Os lobos haviam desaparecido entre as árvores, deixando para trás apenas marcas da batalha espalhadas pelo chão: galhos quebrados, folhas amassadas e rastros profundos na terra.
Belo permanecia ajoelhado ao lado da Fera.
A enorme criatura estava desacordada.
Seu braço apresentava um corte profundo causado pela mordida de um lobo, e sua perna estava ferida pelas garras de outro animal. Sua respiração era lenta, mas constante.
Belo aproximou-se com cuidado.
Belo:
— Você consegue me ouvir?
Nenhuma resposta.
Ele estendeu a mão e apoiou-a delicadamente sobre o ombro da Fera.
Belo:
— Por favor… acorde.
Ainda assim, a criatura permaneceu imóvel.
Belo abaixou a cabeça por um instante.
Horas antes, havia fugido do castelo convencido de que nunca mais voltaria. Agora, era justamente a Fera — aquela mesma que o assustara — quem havia colocado a própria vida em risco para protegê-lo.
O jovem respirou fundo.
Belo:
— Eu não vou abandonar você.
Com muito esforço, conseguiu erguer parte do peso da criatura e ajudá-la a ficar apoiada contra seu cavalo, que havia retornado ao ouvir seus chamados.
Belo:
— Vamos devagar. Precisamos voltar.
O caminho até o castelo foi lento.
Belo caminhava ao lado do cavalo o tempo todo, segurando a Fera para que ela não caísse. Sempre que percebia que a criatura escorregava, ajustava sua posição e verificava seus ferimentos.

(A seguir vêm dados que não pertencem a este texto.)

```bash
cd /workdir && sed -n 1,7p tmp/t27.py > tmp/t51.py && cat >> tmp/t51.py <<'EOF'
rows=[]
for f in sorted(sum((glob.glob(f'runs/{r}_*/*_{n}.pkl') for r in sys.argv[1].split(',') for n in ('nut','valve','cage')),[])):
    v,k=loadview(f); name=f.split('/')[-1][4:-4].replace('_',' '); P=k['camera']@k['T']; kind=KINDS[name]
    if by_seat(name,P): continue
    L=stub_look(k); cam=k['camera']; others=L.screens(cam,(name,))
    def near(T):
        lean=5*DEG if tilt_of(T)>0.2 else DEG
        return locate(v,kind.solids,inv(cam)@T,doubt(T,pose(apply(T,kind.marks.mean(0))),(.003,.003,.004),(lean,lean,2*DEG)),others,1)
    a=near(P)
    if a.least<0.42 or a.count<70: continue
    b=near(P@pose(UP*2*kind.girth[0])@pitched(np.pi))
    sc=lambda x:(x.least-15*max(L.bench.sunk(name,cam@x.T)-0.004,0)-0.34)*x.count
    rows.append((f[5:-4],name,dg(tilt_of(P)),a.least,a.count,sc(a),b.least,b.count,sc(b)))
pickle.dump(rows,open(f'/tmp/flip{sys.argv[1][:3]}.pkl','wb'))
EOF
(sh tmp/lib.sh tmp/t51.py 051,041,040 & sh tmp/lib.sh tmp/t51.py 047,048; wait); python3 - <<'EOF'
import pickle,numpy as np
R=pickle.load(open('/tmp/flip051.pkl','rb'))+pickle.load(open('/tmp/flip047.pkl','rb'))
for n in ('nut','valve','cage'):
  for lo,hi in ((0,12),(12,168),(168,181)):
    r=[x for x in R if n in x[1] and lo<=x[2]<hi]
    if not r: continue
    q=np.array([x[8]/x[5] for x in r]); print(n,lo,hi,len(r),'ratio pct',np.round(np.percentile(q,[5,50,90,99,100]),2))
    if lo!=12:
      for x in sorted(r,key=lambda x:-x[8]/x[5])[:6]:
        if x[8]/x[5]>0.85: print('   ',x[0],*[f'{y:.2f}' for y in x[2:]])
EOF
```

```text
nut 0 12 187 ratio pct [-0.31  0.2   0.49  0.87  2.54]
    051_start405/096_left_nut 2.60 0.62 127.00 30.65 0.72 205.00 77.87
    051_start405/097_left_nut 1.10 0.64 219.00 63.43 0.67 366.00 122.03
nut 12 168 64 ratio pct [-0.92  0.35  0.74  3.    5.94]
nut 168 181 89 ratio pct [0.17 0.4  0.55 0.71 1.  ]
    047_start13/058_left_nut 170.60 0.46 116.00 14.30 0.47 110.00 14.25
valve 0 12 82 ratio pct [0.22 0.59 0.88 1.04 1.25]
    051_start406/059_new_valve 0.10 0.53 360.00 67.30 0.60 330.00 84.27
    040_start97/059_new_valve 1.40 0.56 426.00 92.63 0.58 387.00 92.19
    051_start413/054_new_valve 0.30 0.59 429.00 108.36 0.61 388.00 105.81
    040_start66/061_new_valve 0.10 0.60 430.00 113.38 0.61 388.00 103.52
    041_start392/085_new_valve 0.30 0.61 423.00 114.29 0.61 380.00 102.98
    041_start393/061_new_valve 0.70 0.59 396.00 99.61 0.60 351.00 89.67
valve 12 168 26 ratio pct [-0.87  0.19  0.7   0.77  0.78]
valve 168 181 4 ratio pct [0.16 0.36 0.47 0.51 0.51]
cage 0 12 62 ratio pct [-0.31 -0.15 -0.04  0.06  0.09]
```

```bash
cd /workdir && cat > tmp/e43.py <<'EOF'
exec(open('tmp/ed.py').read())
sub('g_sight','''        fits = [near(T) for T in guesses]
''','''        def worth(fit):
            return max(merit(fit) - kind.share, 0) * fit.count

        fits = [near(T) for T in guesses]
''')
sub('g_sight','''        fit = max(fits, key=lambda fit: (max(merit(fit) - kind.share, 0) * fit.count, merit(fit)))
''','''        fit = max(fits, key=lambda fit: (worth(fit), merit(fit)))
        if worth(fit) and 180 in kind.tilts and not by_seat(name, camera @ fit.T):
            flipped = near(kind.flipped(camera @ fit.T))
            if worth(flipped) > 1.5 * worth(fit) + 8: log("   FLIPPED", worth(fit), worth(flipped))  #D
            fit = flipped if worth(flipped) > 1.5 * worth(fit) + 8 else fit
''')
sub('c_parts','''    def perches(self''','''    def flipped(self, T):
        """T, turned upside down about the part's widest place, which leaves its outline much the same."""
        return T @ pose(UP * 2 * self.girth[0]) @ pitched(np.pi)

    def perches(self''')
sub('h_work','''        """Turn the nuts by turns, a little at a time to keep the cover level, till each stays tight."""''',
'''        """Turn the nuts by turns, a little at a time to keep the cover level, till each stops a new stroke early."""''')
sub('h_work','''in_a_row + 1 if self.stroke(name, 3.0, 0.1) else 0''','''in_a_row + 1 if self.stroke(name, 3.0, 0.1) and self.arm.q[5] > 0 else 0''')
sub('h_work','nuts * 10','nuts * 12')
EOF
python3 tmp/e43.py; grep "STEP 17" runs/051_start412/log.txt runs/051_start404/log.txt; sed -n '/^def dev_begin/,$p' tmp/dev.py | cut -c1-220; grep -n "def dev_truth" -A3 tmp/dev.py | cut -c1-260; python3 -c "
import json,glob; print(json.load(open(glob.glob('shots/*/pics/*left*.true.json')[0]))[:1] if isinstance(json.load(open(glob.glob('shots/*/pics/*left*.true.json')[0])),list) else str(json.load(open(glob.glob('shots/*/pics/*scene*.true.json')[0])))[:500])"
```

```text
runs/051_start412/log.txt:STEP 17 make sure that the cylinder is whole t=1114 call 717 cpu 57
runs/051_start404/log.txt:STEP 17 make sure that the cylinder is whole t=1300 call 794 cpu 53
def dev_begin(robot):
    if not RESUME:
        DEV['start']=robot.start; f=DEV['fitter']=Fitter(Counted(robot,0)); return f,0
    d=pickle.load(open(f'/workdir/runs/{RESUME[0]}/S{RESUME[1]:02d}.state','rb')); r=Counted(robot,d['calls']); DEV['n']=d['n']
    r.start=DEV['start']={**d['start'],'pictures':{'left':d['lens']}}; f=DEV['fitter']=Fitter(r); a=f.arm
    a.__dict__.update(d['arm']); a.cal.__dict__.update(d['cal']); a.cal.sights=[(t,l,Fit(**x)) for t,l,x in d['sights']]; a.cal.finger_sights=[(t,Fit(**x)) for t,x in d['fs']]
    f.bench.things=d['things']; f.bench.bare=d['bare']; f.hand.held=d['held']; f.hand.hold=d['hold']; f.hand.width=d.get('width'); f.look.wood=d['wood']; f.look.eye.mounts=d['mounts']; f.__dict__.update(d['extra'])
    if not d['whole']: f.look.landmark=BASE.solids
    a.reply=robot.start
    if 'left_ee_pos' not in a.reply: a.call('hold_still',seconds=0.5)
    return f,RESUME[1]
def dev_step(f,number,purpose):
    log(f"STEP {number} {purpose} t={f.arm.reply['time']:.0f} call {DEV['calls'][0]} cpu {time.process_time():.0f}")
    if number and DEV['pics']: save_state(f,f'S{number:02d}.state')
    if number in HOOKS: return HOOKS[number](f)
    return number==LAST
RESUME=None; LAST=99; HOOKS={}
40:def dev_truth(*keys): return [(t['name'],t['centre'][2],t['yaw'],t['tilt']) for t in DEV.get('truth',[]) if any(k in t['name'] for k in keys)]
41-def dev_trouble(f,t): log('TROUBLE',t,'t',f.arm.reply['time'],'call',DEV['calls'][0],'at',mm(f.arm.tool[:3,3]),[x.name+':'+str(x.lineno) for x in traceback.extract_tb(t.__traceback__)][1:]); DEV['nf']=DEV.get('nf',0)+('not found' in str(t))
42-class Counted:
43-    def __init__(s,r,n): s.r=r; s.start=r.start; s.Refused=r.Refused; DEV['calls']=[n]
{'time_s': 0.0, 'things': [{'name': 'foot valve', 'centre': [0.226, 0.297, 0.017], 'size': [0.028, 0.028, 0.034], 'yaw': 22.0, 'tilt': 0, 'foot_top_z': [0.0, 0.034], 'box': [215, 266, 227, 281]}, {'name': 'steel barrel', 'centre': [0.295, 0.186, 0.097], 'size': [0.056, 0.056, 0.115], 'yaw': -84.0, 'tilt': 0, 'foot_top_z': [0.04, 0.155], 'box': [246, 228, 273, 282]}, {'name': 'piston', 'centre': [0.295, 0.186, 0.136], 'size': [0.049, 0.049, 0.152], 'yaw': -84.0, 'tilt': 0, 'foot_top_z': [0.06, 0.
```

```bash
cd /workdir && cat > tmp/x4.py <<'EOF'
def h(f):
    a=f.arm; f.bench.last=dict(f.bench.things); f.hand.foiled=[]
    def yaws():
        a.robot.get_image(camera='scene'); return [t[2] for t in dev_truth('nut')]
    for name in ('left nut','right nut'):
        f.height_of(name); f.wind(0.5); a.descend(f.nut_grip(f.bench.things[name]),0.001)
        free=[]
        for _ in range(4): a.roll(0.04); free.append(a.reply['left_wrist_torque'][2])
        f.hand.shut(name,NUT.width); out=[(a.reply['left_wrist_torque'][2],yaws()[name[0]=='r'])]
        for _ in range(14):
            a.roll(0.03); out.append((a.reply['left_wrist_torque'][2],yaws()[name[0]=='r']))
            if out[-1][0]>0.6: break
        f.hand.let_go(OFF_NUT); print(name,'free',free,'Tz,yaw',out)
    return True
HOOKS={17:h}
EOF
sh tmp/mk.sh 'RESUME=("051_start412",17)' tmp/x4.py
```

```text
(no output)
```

Durante todo o percurso, a Fera permaneceu inconsciente.
Ao longe, as torres do castelo finalmente surgiram entre a neblina.
Lumière, que observava pela janela, arregalou os olhos.
Lumière:
— Eles voltaram!
Horloge aproximou-se rapidamente.
Horloge:
— E o mestre está ferido!
Madame Samovar levou as mãos à tampa, preocupada.
Madame Samovar:
— Abram os portões imediatamente!
Os criados encantados correram para recebê-los.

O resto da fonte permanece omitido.